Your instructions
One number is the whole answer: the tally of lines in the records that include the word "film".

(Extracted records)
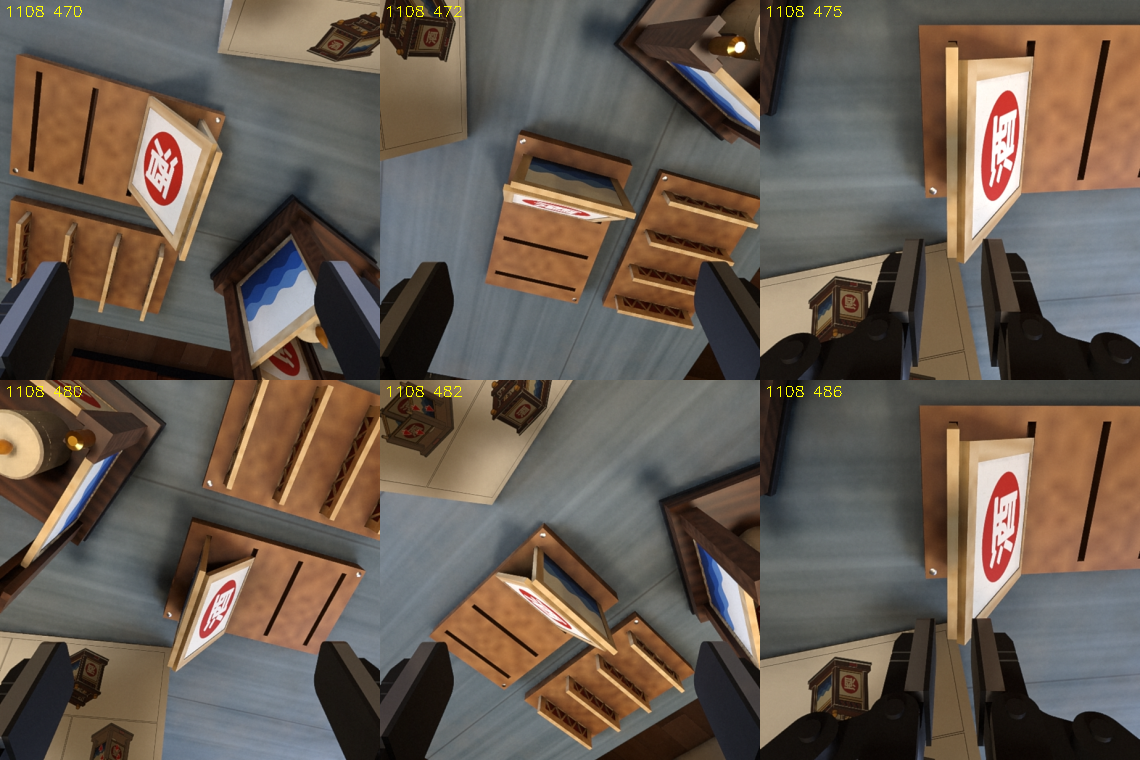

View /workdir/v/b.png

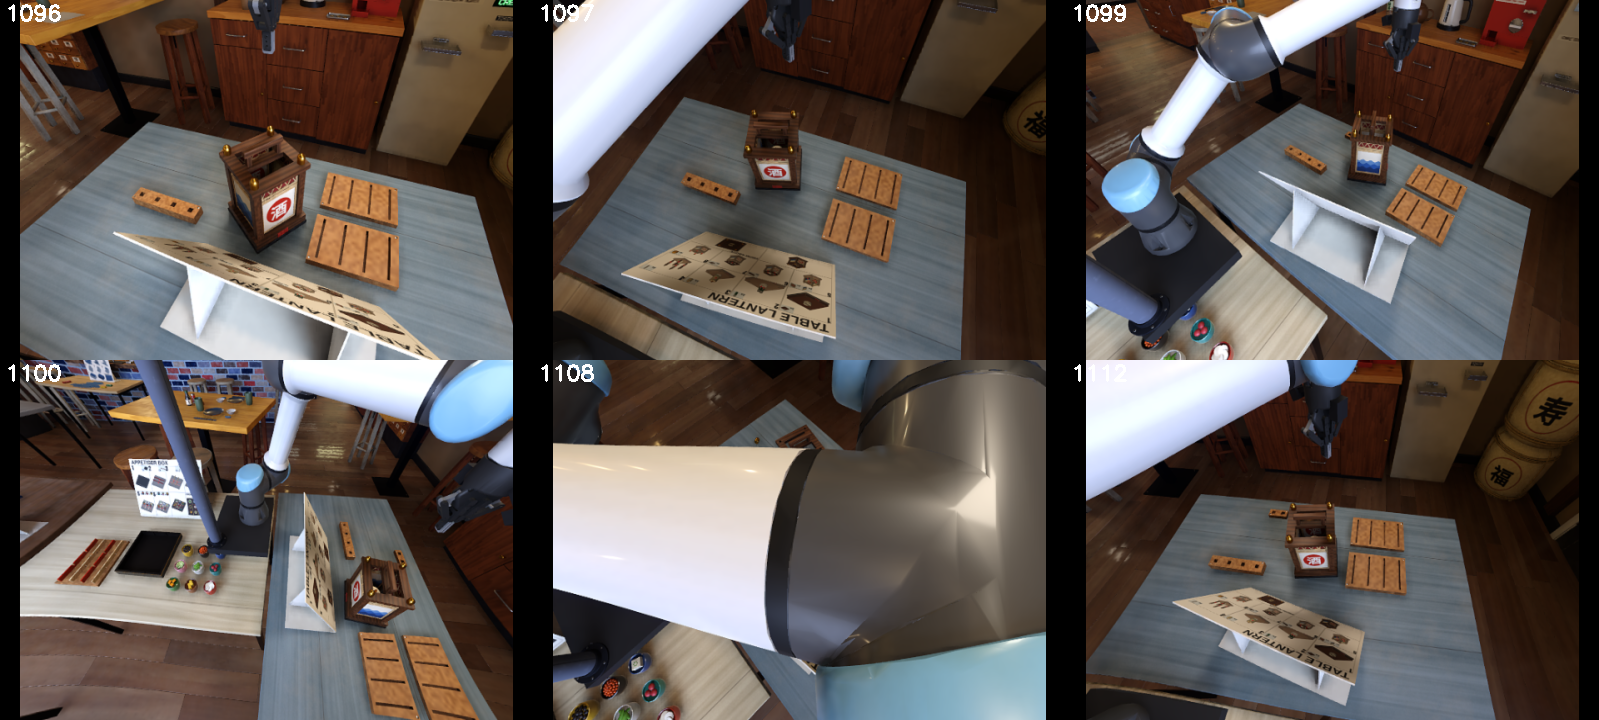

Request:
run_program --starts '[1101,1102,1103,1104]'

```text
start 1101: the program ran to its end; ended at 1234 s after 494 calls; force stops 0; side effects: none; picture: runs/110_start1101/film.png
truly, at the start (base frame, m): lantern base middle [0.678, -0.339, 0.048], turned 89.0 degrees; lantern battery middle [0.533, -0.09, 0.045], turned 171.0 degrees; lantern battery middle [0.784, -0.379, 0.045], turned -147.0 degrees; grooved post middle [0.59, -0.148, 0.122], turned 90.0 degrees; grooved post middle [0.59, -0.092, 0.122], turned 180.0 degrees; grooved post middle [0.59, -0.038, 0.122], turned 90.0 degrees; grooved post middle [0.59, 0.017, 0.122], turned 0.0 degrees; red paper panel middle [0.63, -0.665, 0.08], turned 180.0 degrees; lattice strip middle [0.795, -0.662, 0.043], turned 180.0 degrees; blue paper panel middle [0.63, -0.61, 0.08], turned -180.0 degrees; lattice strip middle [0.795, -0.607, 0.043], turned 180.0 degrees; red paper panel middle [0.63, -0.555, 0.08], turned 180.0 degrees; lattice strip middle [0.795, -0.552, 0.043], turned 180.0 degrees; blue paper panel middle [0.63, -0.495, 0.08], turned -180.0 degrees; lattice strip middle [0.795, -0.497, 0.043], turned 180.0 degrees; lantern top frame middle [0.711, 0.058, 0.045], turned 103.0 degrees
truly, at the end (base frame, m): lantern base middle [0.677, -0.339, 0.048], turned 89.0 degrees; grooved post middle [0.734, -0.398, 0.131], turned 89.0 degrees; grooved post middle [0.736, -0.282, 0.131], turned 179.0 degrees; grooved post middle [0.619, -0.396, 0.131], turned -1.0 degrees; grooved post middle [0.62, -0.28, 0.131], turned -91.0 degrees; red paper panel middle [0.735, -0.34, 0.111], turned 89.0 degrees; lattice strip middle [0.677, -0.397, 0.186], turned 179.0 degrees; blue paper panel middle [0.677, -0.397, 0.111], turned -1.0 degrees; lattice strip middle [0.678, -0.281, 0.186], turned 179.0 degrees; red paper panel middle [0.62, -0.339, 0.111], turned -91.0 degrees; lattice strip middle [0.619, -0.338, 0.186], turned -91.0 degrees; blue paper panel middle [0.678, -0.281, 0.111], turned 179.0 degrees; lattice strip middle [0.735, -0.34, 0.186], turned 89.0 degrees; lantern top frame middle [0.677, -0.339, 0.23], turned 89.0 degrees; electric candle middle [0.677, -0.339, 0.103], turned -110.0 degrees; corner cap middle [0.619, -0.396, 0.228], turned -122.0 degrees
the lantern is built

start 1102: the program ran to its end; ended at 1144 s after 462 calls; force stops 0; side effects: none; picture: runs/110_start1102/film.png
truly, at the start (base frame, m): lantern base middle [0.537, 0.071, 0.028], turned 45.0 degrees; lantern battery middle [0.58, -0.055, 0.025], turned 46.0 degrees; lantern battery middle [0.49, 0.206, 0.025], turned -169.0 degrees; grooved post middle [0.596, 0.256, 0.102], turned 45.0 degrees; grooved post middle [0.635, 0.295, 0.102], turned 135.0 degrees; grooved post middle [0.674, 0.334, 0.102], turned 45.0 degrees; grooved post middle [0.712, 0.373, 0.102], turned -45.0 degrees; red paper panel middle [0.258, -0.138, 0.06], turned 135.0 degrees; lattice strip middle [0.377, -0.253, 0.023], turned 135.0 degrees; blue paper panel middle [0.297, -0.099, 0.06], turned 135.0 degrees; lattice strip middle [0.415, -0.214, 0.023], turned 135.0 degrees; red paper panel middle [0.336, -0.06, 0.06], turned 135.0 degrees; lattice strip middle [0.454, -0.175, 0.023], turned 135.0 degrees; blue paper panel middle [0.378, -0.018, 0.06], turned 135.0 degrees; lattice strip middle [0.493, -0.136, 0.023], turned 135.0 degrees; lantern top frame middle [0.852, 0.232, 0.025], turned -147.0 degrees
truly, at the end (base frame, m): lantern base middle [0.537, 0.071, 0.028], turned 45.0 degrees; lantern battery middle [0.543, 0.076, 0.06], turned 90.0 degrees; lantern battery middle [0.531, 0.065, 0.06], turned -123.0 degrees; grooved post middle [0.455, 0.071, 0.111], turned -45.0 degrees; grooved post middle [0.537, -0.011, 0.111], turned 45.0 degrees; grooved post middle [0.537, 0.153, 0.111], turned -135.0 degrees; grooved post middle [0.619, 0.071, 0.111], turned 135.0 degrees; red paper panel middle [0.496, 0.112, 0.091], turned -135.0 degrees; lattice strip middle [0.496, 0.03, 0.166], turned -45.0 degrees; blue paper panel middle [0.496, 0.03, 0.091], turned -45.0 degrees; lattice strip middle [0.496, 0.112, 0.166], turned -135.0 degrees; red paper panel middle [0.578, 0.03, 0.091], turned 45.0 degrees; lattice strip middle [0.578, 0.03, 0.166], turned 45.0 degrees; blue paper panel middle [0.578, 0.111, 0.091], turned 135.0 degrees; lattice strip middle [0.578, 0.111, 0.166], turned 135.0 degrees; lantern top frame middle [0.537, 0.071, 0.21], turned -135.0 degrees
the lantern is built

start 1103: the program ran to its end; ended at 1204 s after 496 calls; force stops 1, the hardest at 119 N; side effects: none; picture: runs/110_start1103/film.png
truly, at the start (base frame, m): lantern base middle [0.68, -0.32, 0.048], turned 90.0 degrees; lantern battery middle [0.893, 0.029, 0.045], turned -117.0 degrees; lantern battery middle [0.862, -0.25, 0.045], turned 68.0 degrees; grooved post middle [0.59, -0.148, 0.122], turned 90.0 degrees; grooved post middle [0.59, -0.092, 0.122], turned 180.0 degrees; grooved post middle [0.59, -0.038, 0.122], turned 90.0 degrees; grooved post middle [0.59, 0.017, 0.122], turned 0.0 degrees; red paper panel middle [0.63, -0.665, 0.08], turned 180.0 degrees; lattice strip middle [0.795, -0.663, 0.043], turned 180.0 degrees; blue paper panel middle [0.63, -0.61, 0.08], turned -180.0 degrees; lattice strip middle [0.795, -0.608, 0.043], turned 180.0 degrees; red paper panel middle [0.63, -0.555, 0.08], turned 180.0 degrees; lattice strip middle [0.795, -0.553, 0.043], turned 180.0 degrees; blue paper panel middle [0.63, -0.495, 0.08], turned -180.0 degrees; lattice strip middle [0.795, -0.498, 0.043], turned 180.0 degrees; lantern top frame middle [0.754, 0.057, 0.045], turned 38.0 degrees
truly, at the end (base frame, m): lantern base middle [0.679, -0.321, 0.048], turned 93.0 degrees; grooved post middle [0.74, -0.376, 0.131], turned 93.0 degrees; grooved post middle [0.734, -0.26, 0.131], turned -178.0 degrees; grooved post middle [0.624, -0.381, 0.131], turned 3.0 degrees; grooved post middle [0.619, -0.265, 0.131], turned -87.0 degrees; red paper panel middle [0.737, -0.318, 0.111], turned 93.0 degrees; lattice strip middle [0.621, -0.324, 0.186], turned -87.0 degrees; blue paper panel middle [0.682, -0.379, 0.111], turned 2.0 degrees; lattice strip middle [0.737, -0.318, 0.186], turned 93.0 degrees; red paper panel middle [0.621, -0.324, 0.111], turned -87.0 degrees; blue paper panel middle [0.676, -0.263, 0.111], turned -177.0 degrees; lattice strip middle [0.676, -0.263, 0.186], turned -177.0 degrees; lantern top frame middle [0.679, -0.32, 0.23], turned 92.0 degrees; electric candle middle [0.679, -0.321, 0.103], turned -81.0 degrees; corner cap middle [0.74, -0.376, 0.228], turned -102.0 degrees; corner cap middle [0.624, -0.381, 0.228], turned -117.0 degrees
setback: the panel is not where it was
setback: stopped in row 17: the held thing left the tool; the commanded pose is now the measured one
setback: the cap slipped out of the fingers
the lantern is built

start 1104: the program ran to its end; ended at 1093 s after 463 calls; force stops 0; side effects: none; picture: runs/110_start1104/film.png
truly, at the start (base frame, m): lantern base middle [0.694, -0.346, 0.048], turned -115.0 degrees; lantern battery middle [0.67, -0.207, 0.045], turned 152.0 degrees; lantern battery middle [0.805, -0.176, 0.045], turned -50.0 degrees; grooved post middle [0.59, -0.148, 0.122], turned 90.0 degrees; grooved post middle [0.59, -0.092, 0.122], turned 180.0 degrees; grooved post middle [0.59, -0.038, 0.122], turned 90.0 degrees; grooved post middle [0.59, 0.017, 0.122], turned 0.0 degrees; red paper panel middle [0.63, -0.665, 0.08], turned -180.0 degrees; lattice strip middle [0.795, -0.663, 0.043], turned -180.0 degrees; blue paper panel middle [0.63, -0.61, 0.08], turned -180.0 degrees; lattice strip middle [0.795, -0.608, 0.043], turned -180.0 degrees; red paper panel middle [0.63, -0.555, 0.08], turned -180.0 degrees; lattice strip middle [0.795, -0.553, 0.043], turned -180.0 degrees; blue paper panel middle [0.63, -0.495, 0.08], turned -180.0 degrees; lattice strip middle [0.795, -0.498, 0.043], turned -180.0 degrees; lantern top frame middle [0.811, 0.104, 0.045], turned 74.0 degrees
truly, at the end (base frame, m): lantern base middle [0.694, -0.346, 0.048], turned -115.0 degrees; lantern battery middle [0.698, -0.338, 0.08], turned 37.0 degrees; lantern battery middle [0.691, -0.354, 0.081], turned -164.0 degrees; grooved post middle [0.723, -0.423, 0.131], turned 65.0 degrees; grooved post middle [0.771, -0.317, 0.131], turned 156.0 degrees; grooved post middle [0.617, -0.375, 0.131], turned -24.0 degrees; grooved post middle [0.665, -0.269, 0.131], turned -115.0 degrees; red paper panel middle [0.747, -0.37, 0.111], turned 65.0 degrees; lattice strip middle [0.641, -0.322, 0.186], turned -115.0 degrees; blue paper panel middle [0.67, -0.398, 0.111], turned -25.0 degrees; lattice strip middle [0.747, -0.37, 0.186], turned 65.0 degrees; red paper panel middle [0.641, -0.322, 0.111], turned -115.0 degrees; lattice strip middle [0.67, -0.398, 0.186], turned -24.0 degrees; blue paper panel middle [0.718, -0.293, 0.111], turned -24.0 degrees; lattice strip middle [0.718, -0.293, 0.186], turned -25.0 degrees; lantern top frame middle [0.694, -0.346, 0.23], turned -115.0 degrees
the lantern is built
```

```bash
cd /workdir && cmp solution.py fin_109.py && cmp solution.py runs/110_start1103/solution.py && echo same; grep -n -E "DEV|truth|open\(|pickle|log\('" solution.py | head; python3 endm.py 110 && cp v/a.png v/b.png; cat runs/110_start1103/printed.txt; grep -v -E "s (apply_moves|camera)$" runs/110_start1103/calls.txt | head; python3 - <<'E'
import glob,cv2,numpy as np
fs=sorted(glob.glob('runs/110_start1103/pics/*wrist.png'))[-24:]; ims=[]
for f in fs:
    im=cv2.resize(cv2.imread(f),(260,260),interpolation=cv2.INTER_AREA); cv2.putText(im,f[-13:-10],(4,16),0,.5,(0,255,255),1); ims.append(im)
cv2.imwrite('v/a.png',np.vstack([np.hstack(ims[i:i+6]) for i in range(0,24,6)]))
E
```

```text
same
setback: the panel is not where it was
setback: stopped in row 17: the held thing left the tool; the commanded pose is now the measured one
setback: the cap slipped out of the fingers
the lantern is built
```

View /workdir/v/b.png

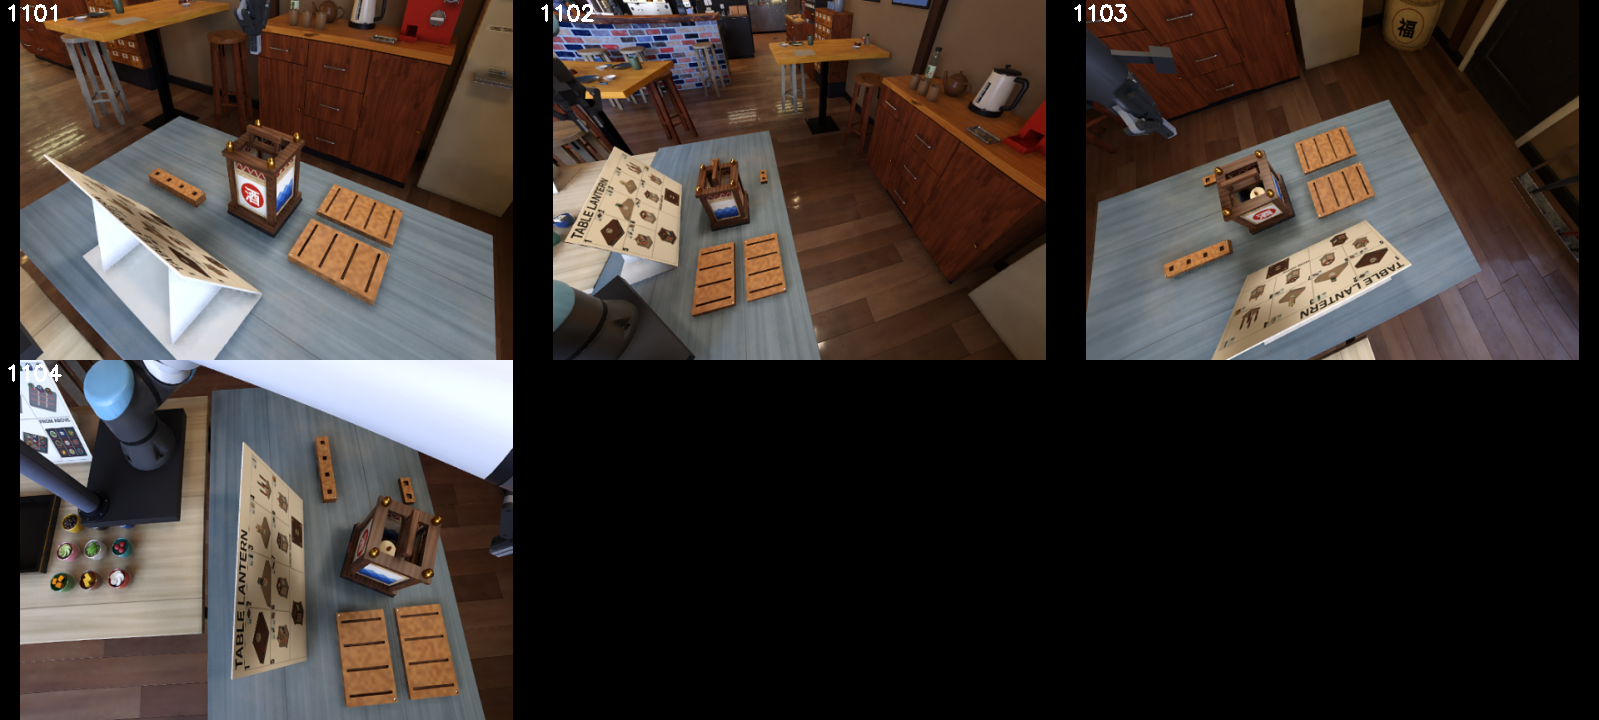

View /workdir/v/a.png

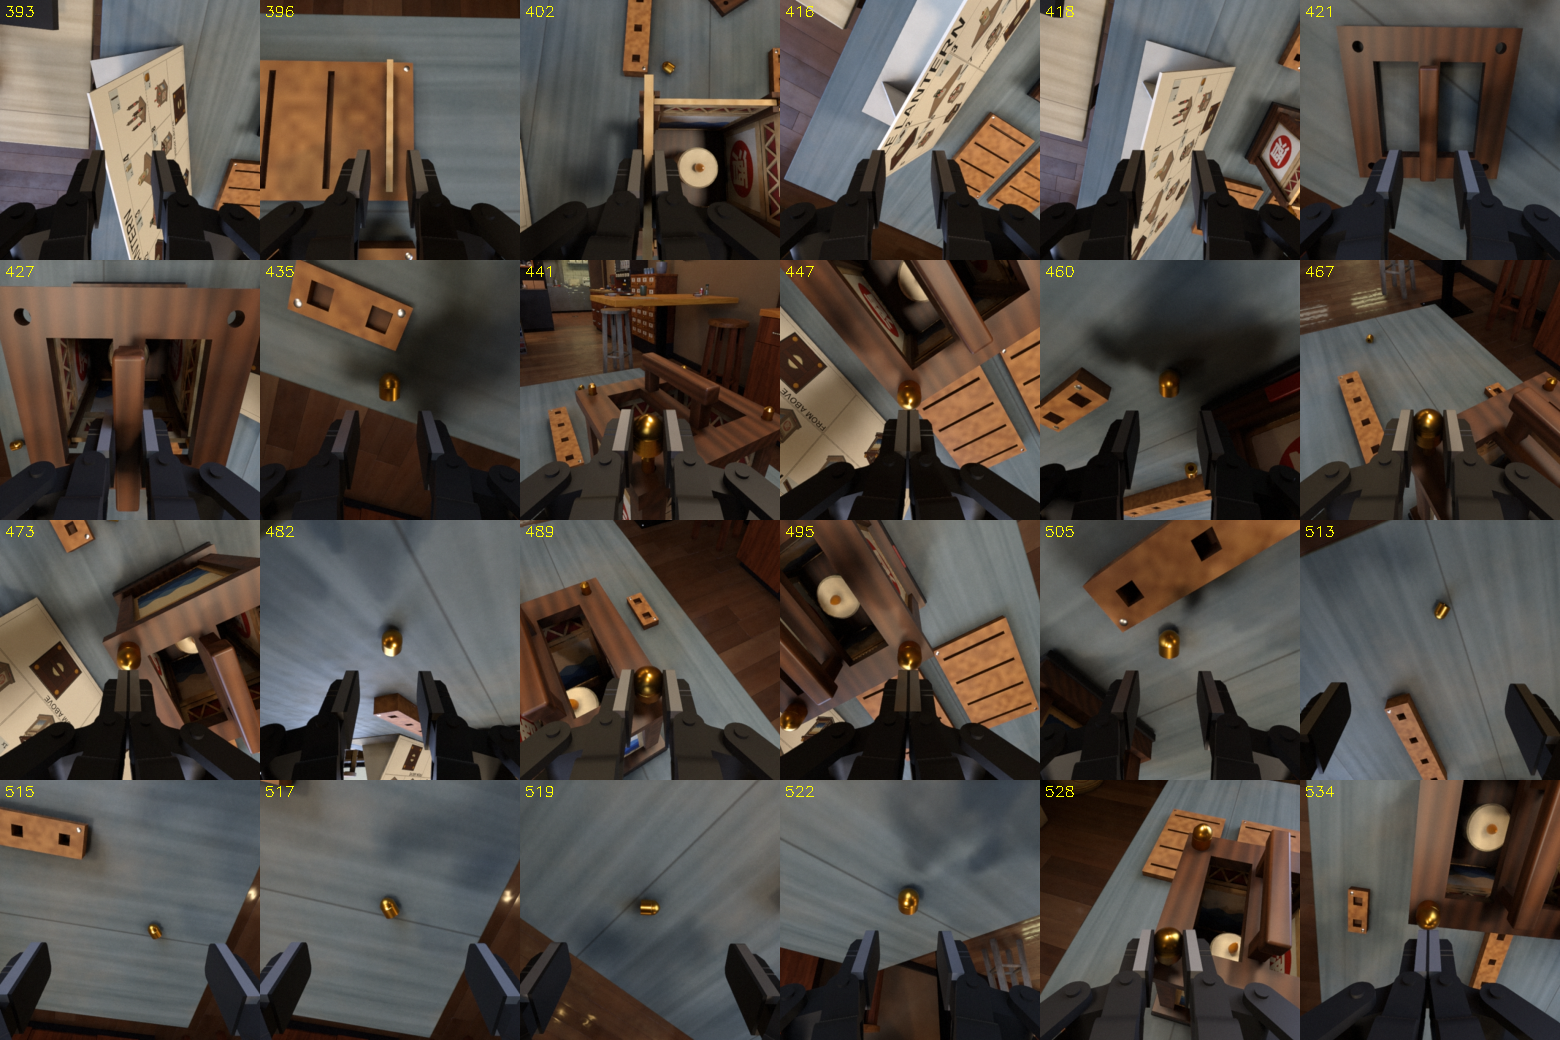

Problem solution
4